Del chiste a la trena (literaria)

Anónimo García, que ha sufrido en carne propia las estrecheces jurídicas de la libertad de expresión, nos habla del «Coprofundis» (Pez de Plata) de Camilo De Ory, unas delirantes memorias falsas del paso imaginario del autor por la cárcel.

Texto: Anónimo GARCÍA  

 

Cuando el escritor y aforista Camilo de Ory empezó a publicar en sus redes sociales los primeros días de un cautiverio fingido no esperaba que sus contactos lo tomaran por real. El desconcierto fue tal que le animó a continuar hasta completar Coprofundis, un falso diario publicado por la editorial Pez de Plata.

Pero no es extraño que los contactos de De Ory creyeran cosas como que había conseguido adaptar su cuerpo para esconder en sus cavidades un móvil y su cargador. Está claro que las audiencias estamos a por uvas y nos tragamos cualquier ficción descabellada que nos haga tilín, pero hemos de autodisculparnos porque también es cierto que la realidad es a menudo inaudita. Sin ir más lejos, el hecho más insólito de Coprofundis, que despega al lector del texto, es el único verídico: la condena al autor por unos chistes sobre Julen, el niño caído a un pozo en 2019 con el que la prensa se hizo de oro durante el tiempo que duró su búsqueda.

El resto del libro, la ficción, es una deliciosa descripción antropológica del presidio, un desdén absoluto a la autoridad y una ironía desapegada sobre los límites del humor, la moralidad o los linchamientos. Respecto al título, es una alteración de De profundis, nombre que recibió de manera póstuma una extensa carta que Oscar Wilde escribió en prisión, junto a la idea de que “prácticamente todo lo que hay en la cárcel tiene que ver con la caca”.

Wilde fue condenado por sodomita, pero también por su “obra degenerada”. De Ory no ha sido condenado por lo primero (no pudo mantener contacto directo con Julen), pero sí por lo segundo. Ambos tuvieron que defender su obra en sede judicial, y desentrañar los engranajes literarios del humor, como si los señores magistrados fueran personas con limitadas capacidades intelectuales.

Pero, si no lo son, lo parecen. Contra de Ory no solo usaron el más alto mecanismo de represión del estado, el Código Penal, para castigar las pequeñas obras de ficción que son los chistes, sino que lo hicieron con un artículo destinado a castigar torturas “informales”, el 173.1. Un ejemplo de su uso nos permite ver el jaez de las conductas que persigue: introducir el gancho de una percha por el ano de un preso para buscar droga, con resultado de sacarle un trozo de tripa. El libro recoge esta jurisprudencia como cierta y, a pesar de que en sí es un relato falso, como buen periodista la reproduzco aquí sin contrastar.

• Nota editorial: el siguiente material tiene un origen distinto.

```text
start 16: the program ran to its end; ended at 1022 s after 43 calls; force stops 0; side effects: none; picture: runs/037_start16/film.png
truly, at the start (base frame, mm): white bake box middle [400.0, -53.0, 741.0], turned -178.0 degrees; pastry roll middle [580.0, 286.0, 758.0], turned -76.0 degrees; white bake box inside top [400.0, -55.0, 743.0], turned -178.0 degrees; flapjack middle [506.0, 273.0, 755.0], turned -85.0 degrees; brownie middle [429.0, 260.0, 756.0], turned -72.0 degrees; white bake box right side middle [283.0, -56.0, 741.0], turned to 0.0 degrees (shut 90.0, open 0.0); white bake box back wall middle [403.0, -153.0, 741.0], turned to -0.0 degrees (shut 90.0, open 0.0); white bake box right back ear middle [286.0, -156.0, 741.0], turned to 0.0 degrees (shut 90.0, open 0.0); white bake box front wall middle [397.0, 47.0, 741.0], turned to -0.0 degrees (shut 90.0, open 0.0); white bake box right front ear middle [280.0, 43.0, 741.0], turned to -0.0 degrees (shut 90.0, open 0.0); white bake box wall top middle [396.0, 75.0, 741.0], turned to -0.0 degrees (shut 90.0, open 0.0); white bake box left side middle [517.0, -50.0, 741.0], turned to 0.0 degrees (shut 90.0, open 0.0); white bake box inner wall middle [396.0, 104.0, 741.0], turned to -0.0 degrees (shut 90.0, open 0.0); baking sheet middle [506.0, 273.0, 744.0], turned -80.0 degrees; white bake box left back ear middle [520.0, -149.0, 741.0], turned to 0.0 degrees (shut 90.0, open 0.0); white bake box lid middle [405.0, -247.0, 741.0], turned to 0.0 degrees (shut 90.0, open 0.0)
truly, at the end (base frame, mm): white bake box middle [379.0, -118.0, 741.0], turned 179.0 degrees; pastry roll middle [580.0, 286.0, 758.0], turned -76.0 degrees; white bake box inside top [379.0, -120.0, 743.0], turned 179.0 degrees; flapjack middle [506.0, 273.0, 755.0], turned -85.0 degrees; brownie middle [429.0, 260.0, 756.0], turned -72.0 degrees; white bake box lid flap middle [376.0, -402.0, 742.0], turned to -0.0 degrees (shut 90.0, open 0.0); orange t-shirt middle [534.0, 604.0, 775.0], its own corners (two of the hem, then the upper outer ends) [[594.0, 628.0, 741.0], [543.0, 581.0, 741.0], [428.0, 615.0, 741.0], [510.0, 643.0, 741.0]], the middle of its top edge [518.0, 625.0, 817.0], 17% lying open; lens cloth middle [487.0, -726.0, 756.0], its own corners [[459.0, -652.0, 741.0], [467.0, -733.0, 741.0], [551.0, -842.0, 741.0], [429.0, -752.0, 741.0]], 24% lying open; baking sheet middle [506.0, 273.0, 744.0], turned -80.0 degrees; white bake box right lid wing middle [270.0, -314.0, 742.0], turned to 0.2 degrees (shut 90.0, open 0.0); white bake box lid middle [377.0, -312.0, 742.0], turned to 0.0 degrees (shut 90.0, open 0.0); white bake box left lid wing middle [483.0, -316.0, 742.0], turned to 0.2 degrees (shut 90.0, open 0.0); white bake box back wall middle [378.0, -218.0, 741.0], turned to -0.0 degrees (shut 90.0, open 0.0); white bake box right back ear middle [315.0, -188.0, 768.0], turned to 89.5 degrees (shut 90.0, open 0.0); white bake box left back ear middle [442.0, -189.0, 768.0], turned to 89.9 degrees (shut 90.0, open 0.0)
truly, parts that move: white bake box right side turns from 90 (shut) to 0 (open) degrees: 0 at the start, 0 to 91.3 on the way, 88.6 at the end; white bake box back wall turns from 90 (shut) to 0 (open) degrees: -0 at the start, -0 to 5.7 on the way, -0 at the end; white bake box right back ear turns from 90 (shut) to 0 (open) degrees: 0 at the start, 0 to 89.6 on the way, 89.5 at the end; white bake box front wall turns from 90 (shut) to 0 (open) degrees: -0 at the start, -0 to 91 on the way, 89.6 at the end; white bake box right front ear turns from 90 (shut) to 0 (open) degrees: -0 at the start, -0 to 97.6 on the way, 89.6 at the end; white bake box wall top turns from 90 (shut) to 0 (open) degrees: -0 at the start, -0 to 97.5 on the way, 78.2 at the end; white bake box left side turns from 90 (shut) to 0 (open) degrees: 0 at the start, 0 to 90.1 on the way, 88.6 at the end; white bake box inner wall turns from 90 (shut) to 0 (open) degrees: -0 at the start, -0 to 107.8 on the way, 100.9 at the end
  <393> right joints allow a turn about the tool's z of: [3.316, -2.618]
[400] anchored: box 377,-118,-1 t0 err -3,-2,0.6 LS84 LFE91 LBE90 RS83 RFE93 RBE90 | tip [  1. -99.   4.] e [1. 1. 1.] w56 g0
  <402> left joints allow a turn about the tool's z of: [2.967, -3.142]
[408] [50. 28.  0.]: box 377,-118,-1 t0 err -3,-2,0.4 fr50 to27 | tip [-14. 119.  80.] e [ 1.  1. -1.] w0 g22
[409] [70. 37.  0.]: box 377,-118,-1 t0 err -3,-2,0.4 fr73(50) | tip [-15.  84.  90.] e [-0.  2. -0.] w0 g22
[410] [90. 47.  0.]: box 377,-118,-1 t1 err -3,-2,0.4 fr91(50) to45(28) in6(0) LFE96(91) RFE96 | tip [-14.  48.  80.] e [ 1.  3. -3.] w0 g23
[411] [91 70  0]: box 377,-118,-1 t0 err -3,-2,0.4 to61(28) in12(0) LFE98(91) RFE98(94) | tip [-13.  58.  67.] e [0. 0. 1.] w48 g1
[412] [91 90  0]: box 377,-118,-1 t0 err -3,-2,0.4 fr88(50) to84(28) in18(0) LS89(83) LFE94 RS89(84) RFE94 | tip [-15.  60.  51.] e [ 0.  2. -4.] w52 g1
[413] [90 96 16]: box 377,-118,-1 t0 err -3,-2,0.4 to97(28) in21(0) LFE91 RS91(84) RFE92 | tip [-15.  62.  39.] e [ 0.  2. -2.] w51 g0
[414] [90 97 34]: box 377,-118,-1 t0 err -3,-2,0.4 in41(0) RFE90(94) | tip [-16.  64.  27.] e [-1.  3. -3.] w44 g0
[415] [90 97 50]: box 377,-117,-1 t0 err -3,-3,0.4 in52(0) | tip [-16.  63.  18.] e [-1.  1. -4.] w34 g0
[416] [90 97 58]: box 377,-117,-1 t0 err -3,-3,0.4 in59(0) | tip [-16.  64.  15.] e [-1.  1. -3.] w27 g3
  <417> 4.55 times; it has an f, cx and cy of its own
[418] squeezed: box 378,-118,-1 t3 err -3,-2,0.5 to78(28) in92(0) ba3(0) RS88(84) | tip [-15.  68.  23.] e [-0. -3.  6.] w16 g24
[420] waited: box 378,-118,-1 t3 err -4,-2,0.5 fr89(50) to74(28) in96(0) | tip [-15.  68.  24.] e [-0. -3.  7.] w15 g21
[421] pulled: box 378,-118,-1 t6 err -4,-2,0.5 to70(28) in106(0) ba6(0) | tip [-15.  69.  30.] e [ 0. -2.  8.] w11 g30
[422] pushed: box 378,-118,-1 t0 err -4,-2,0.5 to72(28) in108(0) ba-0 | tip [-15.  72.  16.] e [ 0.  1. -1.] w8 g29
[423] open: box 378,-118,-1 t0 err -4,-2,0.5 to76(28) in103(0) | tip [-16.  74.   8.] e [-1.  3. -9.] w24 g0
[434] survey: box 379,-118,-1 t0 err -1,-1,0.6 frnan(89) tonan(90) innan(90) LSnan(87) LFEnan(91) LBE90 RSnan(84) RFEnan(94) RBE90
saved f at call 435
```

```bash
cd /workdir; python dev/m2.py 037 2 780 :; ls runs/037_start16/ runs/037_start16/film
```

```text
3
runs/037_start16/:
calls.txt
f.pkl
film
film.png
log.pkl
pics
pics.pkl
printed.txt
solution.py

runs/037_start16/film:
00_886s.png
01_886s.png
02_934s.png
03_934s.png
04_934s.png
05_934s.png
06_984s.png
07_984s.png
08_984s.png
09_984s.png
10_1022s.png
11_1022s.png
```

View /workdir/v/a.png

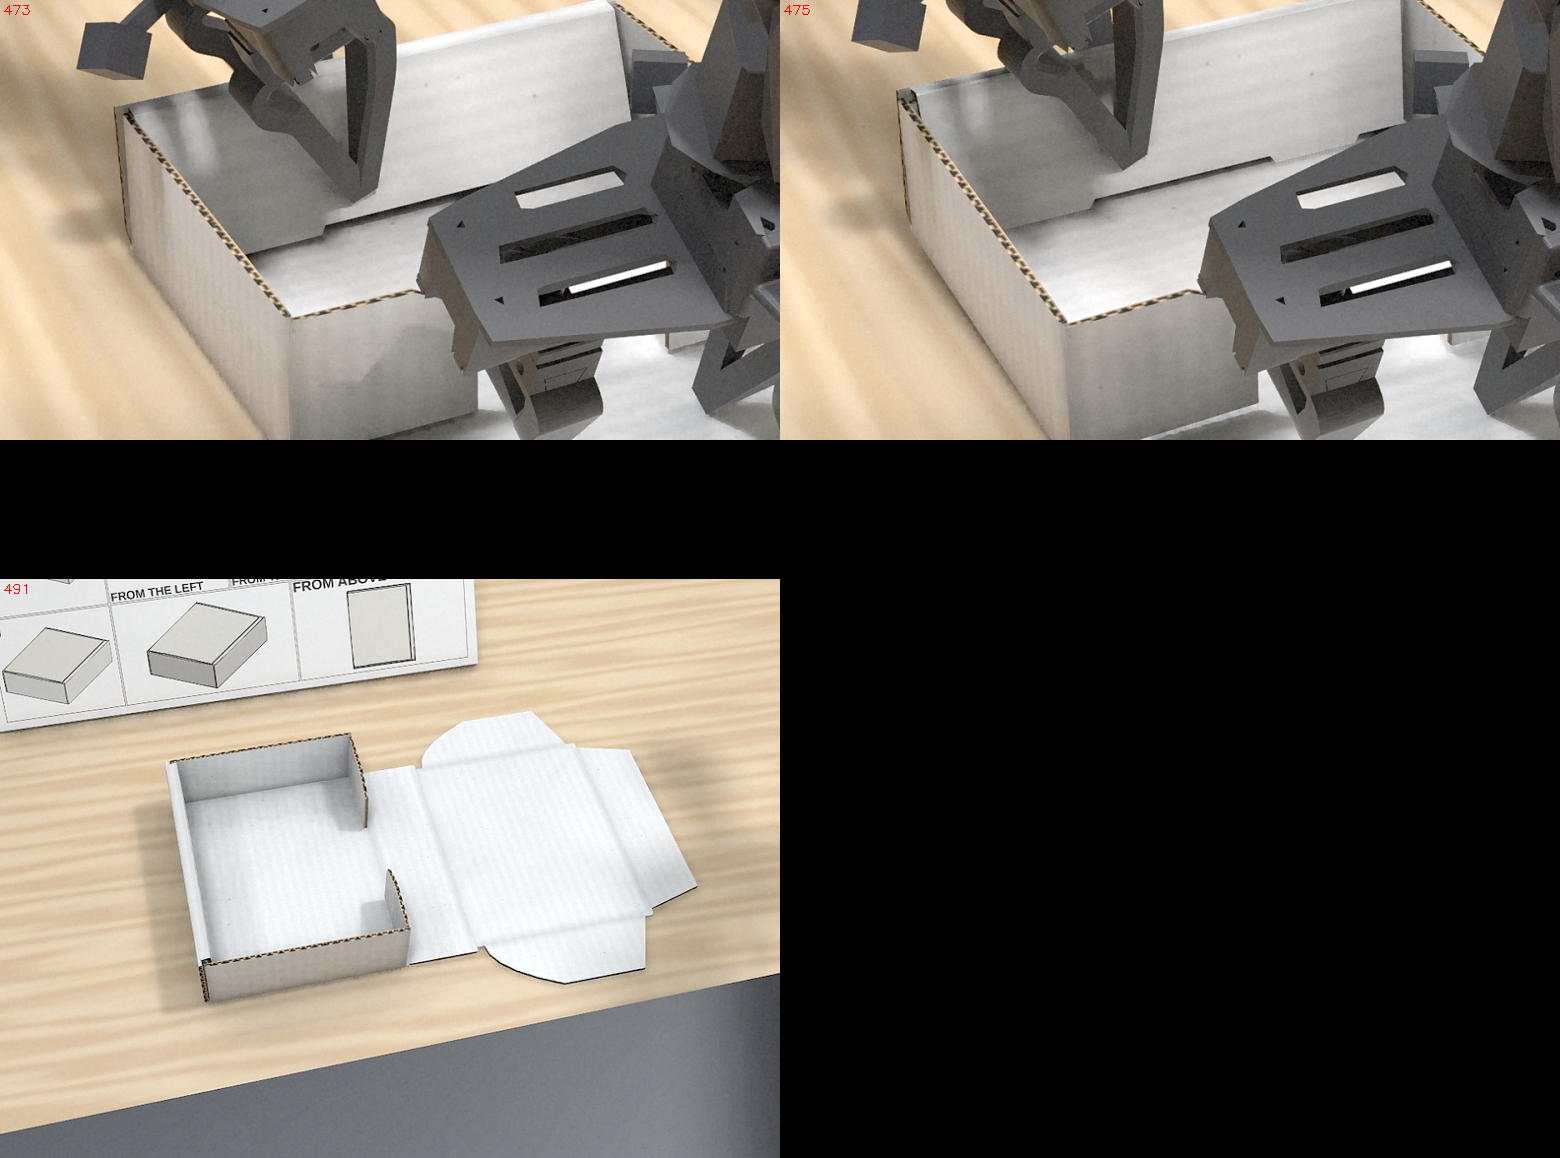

Creo que Wilde respondería a los jueces que no existen chistes morales o inmorales, solo buenos o malos. Esto lo ilustra una anécdota muy divertida: en un debate salió el tema de la condena a De Ory, y uno de los participantes, abogado penalista, expresó con severidad moral que dudaba que alguien se riera con sus chistes. Inmediatamente después leyó uno y la sala estalló en carcajadas.

Este reproche de un respetable miembro de la nación recuerda al linchamiento popular contra Wilde. Repudiado por la culta y respetuosa sociedad inglesa, su nombre pasó a ser sinónimo de amoralidad, y ningún niño fue bautizado con él durante años. A De Ory le llovieron amenazas, deseos de violación y toda clase de lindezas por parte de personas que no se pararon a pensar que la intuición moral no tiene como fundamento la ética sino la costumbre y el gregarismo. “Cualquier excusa les parece buena para tirarse como chacales encima de alguien más débil, y el pretexto moral es el pretexto perfecto ante los otros y ante uno mismo“, escribe De Ory.

Cuando los tribunales pasan de juzgar hechos a juzgar ficciones los artistas entran en apuros. Su materia prima es la moralidad, a veces para apuntalarla, como cuando reciben subvencioncitas institucionales que transforman en arte de baratija, otras para ponerla a prueba, y aquí es donde el arte tiene algo de valor. Si de la historia de Wilde aprendemos que los artistas que atraviesan la percepción moral son condenados por sus contemporáneos pero rescatados por la posteridad, hoy nos podemos adelantar a nuestro tiempo de dos sencillas maneras: leer Coprofundis y llamar a nuestros hijos Camilo.